5. Payments. In addition to Buyer’s obligations to make the payments set forth in Section 2 above, Buyer shall pay to Seller an aggregate amount of $150,000 to be paid upon execution and delivery of this Agreement by Seller to Buyer on the Effective Date; provided, however, that the Cash Consideration described in Section 2 shall be deemed paid upon receipt of the Buyer’s payment under this section.

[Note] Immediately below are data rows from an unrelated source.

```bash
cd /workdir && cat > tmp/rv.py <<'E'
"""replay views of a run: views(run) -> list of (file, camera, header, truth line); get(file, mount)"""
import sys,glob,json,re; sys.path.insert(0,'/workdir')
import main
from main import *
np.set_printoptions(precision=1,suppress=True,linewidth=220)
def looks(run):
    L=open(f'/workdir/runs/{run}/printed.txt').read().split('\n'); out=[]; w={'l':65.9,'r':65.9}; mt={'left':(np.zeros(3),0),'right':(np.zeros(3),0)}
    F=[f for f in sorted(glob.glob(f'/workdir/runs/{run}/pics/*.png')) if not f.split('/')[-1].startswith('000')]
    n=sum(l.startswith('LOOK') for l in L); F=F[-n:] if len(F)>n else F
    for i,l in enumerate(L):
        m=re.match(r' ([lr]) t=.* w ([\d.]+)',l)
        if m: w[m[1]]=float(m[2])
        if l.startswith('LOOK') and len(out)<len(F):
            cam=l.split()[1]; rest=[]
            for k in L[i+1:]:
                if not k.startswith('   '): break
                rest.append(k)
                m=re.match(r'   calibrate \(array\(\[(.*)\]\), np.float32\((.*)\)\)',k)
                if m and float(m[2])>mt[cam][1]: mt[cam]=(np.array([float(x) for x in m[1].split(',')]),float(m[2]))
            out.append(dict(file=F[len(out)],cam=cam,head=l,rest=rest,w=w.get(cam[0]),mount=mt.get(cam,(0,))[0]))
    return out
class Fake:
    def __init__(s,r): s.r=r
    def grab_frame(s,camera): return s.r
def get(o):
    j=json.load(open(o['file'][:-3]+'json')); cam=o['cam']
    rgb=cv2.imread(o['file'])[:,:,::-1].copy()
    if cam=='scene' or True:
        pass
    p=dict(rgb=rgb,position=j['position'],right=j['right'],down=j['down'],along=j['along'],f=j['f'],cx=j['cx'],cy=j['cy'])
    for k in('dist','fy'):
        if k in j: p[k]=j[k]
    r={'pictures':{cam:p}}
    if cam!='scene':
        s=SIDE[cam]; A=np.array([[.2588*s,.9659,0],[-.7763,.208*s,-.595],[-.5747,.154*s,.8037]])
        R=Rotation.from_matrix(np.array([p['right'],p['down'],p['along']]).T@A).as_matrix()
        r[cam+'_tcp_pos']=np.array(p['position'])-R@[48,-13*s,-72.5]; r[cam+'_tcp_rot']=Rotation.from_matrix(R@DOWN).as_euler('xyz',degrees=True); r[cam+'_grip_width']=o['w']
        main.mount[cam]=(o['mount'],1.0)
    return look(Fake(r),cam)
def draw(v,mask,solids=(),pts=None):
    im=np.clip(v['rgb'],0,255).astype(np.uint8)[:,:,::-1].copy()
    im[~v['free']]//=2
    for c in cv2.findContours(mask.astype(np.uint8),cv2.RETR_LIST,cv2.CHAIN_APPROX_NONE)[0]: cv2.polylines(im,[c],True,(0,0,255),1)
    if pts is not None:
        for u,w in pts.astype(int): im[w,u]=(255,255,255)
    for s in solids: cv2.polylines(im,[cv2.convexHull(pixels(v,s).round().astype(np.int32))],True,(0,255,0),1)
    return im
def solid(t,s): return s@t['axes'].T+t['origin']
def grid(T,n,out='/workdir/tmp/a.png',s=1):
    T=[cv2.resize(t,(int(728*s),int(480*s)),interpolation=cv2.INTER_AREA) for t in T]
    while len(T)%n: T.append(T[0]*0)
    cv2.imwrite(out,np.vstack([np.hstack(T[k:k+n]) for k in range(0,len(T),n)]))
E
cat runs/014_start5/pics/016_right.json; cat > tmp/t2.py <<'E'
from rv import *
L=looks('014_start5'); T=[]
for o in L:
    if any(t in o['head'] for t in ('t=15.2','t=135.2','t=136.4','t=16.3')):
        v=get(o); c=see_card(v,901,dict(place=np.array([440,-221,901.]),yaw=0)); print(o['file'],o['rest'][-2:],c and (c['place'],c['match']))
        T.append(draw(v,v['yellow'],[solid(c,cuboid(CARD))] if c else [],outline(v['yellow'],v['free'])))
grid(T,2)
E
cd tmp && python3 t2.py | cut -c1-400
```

6. Royalty Payments. Buyer further agrees to make the following royalty payments to Seller:

 

  (a) a one time cash payment of $100,000 upon aggregate Net Product Sales first exceeding $5,000,000; and

 

  (b) a one time cash payment of $100,000 upon aggregate Net Product Sales first exceeding $10,000,000; and

 

  (c) 2% of Net Product Sales until such time that Annual Net Product Sales first exceeds $10,000,000; and

 

  (d) 3% of Net Product Sales from such time that Annual Net Product Sales first exceeds $10,000,000 until such time that Annual Net Product Sales first exceeds $25,000,000; and

 

  (e) 4% of Net Product Sales from such time that Annual Net Product Sales first exceeds $25,000,000 until such time that Annual Net Product Sales first exceeds $50,000,000; and

 

  (f) 5% of Net Product Sales from such time that Annual Net Product Sales first exceeds $50,000,000.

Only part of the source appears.